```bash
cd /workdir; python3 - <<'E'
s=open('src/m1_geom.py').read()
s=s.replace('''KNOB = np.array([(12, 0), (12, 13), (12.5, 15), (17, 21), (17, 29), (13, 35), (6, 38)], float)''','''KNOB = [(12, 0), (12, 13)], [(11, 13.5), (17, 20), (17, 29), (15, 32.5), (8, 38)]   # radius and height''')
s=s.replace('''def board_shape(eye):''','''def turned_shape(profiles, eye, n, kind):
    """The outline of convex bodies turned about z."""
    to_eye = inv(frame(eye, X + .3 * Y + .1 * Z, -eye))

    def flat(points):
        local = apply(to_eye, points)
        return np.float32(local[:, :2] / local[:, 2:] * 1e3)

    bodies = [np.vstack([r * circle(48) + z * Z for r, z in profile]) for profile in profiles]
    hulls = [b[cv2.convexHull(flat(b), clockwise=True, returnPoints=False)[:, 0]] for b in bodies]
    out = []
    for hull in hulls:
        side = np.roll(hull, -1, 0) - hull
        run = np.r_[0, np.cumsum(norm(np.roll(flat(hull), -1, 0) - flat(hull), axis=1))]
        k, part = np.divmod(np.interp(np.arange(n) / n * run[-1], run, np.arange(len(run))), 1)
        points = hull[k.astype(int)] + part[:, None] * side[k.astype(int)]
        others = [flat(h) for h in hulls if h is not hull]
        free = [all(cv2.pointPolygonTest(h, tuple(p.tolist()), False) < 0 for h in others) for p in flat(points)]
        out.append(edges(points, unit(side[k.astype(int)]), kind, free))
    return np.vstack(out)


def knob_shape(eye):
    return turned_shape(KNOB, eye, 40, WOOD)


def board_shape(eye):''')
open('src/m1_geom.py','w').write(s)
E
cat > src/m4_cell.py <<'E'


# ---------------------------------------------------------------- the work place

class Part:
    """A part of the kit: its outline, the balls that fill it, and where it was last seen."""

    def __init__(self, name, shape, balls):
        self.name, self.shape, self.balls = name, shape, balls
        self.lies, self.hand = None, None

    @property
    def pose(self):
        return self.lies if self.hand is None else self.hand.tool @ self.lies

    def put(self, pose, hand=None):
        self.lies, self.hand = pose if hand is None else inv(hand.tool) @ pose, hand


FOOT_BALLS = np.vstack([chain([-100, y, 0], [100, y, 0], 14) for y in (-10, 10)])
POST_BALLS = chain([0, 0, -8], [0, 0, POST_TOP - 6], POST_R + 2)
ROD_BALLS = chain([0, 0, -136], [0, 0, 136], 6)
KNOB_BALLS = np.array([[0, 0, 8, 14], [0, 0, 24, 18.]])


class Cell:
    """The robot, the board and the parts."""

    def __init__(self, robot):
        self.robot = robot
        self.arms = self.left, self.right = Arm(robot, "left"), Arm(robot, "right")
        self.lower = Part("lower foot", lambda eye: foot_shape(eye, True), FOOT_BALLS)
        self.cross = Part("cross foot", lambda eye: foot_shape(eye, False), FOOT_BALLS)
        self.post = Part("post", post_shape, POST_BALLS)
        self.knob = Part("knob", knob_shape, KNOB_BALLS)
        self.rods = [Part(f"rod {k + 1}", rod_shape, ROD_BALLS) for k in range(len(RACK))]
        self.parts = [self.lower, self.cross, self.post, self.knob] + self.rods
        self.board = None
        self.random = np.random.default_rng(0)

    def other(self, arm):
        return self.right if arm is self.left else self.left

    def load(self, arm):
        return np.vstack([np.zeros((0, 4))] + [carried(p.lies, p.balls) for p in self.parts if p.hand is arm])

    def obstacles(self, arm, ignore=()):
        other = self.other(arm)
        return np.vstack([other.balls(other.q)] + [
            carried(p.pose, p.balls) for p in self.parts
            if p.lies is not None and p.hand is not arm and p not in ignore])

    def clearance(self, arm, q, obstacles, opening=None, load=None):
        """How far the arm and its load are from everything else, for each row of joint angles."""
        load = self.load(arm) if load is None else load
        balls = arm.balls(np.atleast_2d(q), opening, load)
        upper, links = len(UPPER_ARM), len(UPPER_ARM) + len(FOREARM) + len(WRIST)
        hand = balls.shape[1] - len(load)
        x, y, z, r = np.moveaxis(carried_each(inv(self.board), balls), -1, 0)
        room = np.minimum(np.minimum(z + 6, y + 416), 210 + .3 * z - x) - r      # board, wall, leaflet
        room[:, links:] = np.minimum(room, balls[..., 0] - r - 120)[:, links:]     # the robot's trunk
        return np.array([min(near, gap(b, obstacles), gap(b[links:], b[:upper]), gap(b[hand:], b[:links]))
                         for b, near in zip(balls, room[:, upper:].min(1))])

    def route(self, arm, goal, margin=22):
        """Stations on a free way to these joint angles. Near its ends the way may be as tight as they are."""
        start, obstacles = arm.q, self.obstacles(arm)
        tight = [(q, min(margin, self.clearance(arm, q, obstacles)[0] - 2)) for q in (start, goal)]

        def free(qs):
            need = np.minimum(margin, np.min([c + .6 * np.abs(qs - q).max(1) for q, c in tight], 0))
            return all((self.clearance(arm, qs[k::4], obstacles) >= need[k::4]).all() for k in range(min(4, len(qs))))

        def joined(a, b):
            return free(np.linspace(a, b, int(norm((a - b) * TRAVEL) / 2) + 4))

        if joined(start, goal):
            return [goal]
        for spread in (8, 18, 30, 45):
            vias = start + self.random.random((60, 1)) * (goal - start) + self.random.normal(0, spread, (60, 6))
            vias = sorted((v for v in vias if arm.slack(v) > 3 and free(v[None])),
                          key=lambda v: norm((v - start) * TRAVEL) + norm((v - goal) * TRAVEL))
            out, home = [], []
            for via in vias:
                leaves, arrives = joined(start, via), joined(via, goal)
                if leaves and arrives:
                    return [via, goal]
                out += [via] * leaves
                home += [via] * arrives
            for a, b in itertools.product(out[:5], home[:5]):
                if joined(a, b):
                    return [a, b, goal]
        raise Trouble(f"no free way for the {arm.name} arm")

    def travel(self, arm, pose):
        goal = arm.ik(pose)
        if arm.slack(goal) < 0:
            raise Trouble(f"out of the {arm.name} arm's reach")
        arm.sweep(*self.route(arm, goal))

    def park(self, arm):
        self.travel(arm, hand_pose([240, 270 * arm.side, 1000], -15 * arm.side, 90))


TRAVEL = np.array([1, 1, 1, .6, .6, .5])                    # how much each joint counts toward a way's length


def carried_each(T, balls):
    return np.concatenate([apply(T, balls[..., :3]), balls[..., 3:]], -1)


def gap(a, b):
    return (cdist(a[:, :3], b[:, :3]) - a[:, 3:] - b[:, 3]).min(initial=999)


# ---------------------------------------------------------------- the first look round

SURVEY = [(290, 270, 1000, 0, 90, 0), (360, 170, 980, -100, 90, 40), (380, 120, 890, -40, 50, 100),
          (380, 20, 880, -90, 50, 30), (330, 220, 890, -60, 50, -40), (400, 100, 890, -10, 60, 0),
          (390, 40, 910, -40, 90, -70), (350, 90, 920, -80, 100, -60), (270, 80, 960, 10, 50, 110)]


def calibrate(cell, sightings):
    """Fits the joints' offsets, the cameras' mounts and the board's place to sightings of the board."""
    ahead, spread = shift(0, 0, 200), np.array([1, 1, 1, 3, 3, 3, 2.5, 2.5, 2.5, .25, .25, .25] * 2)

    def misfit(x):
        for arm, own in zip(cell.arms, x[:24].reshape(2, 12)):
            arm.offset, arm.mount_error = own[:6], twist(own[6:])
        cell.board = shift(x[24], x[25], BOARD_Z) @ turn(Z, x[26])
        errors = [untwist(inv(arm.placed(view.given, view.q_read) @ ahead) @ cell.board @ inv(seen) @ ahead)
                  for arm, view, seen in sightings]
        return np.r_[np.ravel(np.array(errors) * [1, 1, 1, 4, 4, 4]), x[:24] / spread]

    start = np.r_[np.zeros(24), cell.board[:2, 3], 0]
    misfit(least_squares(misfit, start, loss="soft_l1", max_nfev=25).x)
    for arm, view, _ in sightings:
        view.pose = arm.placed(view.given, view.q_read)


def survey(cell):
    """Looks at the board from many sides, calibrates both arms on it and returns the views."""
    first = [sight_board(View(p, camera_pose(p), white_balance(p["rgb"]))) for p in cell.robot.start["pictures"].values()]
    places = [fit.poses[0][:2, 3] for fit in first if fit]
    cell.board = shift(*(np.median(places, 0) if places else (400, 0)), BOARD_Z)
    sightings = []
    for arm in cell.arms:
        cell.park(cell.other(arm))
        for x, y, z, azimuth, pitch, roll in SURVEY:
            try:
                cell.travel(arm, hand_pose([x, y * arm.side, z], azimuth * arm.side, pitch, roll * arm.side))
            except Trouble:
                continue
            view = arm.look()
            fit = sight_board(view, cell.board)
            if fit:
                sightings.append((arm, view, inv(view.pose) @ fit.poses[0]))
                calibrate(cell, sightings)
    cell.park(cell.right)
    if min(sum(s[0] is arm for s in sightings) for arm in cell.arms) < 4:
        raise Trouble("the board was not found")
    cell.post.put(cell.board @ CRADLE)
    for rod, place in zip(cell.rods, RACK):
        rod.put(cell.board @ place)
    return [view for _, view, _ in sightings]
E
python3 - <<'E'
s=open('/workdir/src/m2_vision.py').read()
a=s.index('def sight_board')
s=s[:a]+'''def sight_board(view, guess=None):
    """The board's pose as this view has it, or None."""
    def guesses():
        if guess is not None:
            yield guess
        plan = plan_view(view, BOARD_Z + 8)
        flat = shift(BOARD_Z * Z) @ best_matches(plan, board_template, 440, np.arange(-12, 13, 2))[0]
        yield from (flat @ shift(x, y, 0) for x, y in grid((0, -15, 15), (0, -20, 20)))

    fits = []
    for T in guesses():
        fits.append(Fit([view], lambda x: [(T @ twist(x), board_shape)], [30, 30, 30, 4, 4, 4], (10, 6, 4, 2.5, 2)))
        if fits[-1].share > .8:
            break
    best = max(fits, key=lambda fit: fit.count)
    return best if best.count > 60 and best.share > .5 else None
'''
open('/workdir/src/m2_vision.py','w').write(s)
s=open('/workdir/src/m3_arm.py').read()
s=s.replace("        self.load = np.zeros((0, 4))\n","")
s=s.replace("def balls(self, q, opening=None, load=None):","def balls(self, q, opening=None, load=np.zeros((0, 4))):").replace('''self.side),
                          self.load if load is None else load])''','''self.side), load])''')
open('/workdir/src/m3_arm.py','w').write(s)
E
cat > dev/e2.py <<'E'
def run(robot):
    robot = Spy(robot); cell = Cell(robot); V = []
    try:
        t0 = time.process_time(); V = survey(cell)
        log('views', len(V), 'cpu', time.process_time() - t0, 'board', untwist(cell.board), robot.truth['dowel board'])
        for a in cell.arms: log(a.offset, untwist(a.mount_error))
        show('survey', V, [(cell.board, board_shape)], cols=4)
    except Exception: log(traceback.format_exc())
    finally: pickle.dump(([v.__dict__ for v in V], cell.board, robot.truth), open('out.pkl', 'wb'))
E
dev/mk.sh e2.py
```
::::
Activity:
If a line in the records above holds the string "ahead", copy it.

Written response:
    ahead, spread = shift(0, 0, 200), np.array([1, 1, 1, 3, 3, 3, 2.5, 2.5, 2.5, .25, .25, .25] * 2)
        errors = [untwist(inv(arm.placed(view.given, view.q_read) @ ahead) @ cell.board @ inv(seen) @ ahead)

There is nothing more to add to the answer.